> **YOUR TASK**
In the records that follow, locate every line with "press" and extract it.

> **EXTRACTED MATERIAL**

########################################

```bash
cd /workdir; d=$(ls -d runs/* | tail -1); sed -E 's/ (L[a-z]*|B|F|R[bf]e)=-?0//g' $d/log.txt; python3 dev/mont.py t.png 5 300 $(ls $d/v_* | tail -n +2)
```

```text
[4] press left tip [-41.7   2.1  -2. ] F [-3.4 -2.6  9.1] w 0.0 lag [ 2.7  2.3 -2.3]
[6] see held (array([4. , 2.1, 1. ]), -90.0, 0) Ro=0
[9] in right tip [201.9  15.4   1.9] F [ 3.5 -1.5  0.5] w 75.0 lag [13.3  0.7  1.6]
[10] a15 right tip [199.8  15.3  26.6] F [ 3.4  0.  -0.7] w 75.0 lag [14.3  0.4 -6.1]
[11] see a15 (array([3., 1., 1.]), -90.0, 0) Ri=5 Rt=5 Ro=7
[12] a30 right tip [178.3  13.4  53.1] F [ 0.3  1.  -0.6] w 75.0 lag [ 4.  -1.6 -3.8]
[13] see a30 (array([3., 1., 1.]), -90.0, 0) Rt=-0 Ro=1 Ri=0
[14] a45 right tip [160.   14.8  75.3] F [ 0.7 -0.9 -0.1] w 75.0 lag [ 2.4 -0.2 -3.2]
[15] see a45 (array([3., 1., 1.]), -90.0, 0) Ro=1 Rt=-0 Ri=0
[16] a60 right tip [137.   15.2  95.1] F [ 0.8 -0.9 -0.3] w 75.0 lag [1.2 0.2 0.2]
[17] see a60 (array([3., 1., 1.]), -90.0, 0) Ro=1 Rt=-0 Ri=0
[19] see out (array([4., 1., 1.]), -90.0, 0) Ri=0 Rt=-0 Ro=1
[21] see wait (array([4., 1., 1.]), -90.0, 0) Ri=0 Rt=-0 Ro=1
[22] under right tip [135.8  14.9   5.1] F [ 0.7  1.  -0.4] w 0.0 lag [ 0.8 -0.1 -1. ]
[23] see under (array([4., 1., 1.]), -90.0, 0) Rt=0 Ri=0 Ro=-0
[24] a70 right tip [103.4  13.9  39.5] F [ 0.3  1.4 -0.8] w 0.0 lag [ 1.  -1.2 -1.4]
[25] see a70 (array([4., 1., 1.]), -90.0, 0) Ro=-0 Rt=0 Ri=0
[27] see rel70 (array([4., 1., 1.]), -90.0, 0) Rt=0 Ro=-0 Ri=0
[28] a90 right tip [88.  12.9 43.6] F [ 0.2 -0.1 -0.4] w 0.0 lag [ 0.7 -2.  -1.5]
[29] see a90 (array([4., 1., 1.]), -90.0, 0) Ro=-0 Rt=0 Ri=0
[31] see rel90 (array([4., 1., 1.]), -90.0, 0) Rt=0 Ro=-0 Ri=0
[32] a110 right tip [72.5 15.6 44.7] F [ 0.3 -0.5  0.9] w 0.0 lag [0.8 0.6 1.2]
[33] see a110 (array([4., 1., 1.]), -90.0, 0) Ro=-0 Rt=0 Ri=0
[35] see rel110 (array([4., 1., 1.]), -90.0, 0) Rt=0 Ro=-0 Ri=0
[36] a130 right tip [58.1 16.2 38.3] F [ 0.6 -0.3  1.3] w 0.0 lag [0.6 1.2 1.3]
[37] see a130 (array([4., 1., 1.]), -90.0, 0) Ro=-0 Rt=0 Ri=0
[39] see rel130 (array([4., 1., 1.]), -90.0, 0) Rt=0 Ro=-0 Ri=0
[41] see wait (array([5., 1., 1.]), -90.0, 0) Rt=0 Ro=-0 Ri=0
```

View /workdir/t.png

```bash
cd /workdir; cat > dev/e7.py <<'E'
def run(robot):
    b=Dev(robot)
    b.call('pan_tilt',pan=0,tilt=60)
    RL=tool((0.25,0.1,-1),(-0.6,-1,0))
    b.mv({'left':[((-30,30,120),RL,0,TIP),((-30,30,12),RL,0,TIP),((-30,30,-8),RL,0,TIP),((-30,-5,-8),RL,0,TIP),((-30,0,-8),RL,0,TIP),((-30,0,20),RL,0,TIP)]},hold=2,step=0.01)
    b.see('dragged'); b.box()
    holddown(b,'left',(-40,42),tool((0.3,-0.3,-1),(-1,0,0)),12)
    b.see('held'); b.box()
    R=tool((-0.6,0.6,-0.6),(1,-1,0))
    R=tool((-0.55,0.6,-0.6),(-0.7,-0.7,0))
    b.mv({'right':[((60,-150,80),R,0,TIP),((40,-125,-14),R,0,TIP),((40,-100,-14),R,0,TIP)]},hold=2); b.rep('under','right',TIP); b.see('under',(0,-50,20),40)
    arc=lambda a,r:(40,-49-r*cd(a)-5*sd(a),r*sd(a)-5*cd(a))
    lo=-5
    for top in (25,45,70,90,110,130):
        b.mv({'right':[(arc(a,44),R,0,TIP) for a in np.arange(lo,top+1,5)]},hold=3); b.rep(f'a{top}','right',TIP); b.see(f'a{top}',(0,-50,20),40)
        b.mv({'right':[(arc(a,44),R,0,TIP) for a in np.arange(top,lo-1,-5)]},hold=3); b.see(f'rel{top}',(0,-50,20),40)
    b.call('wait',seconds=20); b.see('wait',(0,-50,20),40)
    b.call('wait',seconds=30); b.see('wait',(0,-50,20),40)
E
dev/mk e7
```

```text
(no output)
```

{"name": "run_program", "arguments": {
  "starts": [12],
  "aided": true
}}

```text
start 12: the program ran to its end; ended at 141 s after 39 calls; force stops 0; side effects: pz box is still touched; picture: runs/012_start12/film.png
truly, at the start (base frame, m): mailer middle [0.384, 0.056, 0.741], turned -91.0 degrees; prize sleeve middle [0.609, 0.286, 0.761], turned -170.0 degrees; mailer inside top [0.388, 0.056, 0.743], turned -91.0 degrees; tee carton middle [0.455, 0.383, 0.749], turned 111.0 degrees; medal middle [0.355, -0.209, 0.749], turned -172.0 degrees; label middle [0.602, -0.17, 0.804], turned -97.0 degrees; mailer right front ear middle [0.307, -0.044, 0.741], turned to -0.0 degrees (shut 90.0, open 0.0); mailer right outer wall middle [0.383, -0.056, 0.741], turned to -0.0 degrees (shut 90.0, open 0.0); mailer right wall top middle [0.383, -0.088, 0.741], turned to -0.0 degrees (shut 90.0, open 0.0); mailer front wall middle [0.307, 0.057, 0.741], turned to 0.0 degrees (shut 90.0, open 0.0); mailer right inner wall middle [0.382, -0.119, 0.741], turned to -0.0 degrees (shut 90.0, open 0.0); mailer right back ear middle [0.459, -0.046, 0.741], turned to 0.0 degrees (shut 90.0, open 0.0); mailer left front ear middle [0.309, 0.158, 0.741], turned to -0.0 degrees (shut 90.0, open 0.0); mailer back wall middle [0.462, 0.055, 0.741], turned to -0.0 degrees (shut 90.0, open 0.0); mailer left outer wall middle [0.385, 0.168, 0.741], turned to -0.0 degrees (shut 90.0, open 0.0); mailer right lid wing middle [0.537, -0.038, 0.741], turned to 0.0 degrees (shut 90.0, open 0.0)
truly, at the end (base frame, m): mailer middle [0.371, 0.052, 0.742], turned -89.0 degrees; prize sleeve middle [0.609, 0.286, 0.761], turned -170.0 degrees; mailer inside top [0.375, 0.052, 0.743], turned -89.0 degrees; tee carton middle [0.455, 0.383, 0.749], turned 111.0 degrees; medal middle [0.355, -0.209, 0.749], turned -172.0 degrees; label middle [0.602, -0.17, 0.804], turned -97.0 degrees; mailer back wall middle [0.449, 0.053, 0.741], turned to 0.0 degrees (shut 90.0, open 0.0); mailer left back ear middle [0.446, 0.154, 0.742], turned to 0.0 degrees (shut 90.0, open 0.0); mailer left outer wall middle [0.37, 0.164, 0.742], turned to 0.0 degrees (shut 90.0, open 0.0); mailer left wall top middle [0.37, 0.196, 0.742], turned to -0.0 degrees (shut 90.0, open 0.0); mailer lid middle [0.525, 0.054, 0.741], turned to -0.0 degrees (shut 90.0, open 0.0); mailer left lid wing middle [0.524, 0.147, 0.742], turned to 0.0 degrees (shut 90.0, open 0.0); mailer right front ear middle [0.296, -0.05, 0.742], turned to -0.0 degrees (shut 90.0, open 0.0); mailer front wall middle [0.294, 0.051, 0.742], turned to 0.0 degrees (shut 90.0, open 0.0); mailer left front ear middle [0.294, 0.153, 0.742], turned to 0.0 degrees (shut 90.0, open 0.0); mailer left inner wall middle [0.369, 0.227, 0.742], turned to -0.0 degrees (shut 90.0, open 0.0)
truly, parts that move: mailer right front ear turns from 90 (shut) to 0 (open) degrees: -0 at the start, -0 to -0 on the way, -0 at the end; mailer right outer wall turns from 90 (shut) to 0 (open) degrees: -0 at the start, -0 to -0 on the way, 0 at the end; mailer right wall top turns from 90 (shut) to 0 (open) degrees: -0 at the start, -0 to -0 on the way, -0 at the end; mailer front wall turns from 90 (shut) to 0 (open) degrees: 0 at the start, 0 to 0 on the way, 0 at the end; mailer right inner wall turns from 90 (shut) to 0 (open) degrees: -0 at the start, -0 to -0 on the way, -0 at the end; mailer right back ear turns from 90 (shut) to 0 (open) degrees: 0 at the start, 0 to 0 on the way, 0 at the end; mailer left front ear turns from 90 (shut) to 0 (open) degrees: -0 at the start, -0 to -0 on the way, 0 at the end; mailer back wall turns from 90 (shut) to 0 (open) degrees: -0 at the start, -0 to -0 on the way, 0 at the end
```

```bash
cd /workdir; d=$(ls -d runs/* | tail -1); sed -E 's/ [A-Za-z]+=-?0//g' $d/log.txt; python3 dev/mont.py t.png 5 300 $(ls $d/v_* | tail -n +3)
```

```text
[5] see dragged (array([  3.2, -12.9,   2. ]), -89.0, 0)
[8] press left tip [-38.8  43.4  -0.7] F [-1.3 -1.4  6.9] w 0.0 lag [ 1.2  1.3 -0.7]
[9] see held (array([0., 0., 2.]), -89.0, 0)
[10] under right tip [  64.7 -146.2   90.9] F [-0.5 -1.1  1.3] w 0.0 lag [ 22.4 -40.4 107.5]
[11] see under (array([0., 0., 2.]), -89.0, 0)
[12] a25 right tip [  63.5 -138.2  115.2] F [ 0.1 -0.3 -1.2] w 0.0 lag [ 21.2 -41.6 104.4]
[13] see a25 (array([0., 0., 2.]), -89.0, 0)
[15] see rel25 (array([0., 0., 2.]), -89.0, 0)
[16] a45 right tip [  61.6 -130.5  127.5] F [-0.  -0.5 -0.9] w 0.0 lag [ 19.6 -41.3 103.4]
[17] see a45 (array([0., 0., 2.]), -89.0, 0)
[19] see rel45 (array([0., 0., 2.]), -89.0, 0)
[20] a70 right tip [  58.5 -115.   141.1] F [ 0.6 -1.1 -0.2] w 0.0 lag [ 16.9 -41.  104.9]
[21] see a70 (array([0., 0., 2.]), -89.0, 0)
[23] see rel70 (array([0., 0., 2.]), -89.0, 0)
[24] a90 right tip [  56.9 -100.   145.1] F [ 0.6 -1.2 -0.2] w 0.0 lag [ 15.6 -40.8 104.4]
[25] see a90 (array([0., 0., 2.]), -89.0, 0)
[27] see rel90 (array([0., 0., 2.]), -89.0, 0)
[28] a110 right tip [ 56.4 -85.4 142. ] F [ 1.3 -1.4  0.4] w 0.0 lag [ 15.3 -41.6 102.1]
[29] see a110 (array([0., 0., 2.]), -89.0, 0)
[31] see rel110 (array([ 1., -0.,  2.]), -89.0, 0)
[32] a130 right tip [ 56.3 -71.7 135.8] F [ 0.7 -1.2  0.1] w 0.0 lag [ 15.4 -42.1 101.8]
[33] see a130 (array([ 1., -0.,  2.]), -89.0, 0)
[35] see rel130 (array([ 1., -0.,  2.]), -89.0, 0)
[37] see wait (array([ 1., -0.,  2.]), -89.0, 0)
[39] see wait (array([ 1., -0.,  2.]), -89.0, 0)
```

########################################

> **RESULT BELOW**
[4] press left tip [-41.7   2.1  -2. ] F [-3.4 -2.6  9.1] w 0.0 lag [ 2.7  2.3 -2.3]
[8] press left tip [-38.8  43.4  -0.7] F [-1.3 -1.4  6.9] w 0.0 lag [ 1.2  1.3 -0.7]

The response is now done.